We need to let go of the idea that one of these choices is somehow better or more noble than the other, or that anyone has the moral right to make that choice for anyone else. Making decisions from this point of view will likely mean fewer people will choose to have children (or to have multiple children), and those who do have them will be the people who are the most suited to do the task well and to be well-prepared.
For those of us who do decide to have children, and for the children themselves, we need to stop outsourcing our responsibilities to institutions that primarily function to separate children from the daily lives of adults. Certainly education, recreation, friendships, and broader communities are vitally important, and the quality of parenting and thinking about how we can do right by children and parents is not about the quantity of time spent together. It’s a reckoning with the fundamental vulnerability of children and, by extension, their parents who are engaged in the pursuit of raising them. As parents, we are reliant on things going right that are almost entirely out of our control, and yet, those are the most important things in our lives. This lasts for decades, until our children can fledge and our vigilance can lessen, although it will not go away completely.
Legitimizing the Choices of Nonparents
For nonparents, we need to recognize the legitimacy of their choice and the opportunities that nonparents have, both to be individuals in pursuit of their happiness, goals, and meaning, and to be interconnected on their own terms.

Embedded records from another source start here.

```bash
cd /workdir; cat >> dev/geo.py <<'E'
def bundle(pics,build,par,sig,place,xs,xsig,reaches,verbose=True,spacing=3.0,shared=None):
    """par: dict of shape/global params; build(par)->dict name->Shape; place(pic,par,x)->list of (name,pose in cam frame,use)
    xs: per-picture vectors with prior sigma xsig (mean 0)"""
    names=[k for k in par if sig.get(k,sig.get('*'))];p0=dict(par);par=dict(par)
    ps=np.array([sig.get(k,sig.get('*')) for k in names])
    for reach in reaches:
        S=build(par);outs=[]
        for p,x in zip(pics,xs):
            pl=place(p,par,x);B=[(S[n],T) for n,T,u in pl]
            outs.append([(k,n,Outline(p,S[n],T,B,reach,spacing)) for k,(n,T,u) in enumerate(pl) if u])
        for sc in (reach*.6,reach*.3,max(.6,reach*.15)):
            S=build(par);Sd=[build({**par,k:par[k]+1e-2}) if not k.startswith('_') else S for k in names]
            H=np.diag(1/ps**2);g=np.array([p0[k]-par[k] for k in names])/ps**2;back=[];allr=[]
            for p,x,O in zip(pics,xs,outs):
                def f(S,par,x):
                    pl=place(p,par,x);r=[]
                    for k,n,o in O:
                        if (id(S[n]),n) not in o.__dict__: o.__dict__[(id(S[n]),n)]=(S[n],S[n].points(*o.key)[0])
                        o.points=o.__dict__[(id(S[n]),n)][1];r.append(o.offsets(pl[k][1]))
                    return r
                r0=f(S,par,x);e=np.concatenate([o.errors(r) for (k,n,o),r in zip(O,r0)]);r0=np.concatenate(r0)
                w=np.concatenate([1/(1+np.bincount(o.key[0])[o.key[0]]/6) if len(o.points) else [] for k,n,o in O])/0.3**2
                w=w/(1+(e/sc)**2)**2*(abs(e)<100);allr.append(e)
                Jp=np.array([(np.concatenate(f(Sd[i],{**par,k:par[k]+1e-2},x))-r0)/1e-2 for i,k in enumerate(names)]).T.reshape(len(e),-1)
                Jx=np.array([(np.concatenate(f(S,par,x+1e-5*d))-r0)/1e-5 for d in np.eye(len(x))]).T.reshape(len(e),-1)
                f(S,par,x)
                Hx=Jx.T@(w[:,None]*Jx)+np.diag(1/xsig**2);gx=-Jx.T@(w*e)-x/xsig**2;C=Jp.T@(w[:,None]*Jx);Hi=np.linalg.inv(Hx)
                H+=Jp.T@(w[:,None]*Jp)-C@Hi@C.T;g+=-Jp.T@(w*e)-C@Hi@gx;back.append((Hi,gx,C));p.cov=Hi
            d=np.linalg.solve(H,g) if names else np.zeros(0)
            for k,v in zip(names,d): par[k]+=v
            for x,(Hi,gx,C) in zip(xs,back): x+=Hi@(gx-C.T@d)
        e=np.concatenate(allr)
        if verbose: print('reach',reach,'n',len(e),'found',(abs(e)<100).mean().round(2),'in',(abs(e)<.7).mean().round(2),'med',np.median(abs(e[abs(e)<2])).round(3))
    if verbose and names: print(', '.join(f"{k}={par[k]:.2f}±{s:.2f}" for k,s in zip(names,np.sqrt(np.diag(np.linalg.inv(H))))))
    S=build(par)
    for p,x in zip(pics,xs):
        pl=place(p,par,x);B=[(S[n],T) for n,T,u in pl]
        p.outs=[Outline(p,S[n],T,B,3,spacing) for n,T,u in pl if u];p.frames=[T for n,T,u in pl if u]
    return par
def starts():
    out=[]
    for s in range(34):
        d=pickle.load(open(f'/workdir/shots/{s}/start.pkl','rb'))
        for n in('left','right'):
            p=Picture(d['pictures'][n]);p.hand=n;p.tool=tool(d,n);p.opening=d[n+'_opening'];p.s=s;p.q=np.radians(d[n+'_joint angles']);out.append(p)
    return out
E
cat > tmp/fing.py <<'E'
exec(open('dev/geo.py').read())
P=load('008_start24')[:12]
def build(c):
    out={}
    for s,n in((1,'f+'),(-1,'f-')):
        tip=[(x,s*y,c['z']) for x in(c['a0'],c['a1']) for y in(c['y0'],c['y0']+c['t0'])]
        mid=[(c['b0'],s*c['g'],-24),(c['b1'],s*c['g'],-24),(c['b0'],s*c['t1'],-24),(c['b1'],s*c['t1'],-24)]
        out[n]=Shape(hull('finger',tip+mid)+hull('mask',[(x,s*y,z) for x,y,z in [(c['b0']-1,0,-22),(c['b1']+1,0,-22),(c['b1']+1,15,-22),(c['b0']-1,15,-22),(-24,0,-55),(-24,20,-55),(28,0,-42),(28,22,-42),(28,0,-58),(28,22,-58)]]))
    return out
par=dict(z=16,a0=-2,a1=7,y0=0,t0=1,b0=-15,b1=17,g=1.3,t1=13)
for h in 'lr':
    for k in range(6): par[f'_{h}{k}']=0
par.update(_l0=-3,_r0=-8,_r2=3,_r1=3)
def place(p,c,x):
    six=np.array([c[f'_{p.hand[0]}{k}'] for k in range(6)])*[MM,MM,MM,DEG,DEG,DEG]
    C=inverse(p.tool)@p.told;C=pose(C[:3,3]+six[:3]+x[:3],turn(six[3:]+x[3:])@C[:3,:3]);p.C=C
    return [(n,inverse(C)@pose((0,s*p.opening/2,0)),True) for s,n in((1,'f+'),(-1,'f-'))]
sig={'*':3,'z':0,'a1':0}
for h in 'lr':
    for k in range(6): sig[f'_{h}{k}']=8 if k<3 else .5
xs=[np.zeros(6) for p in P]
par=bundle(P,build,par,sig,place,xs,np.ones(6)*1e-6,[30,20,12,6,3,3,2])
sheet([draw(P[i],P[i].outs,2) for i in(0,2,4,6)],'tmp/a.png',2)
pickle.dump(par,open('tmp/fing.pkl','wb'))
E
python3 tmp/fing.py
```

This includes playing those community roles that benefit all of us. With this fuller understanding, all members of society including nonparents could be creating an environment that is supportive of kids and parents, particularly in understanding the vulnerability and lack of control both kids and parents have. This reasoning leads to supporting policy frameworks that give children and families the greatest access to resources for holistic well-being and growth, including physical safety, relational connectedness, intellectual independence, and self-efficacy. At the same time, we need to remove policy defaults that incentivize having children and we need to provide routes for meaning and prosperity to nonparents.
In 1984, George Orwell wrote, “Nothing was your own except the few cubic centimeters inside your skull,” with the idea that one can find some solace in the privacy and the freedom of the internal life, no matter how authoritarian the external world becomes. This is not on offer once we become mothers. Leaving aside the literal changes and growth in the brain, which is a fascinating discussion on its own, a mother’s internal life always has multiple voices. Who we are has become inextricable from what we do, from the family system itself. This shift can manifest as a quiet din sometimes, or it can be very loud and very literal; it can be rich with novelty, awe, and emotional complexity, and it can enhance personal growth and self-awareness. We can pursue and achieve while our life is made better by having our children. But we must accept some truths, and sometimes in our lives those truths are visible and sitting in our living rooms, if we just take the time to look behind the artifice.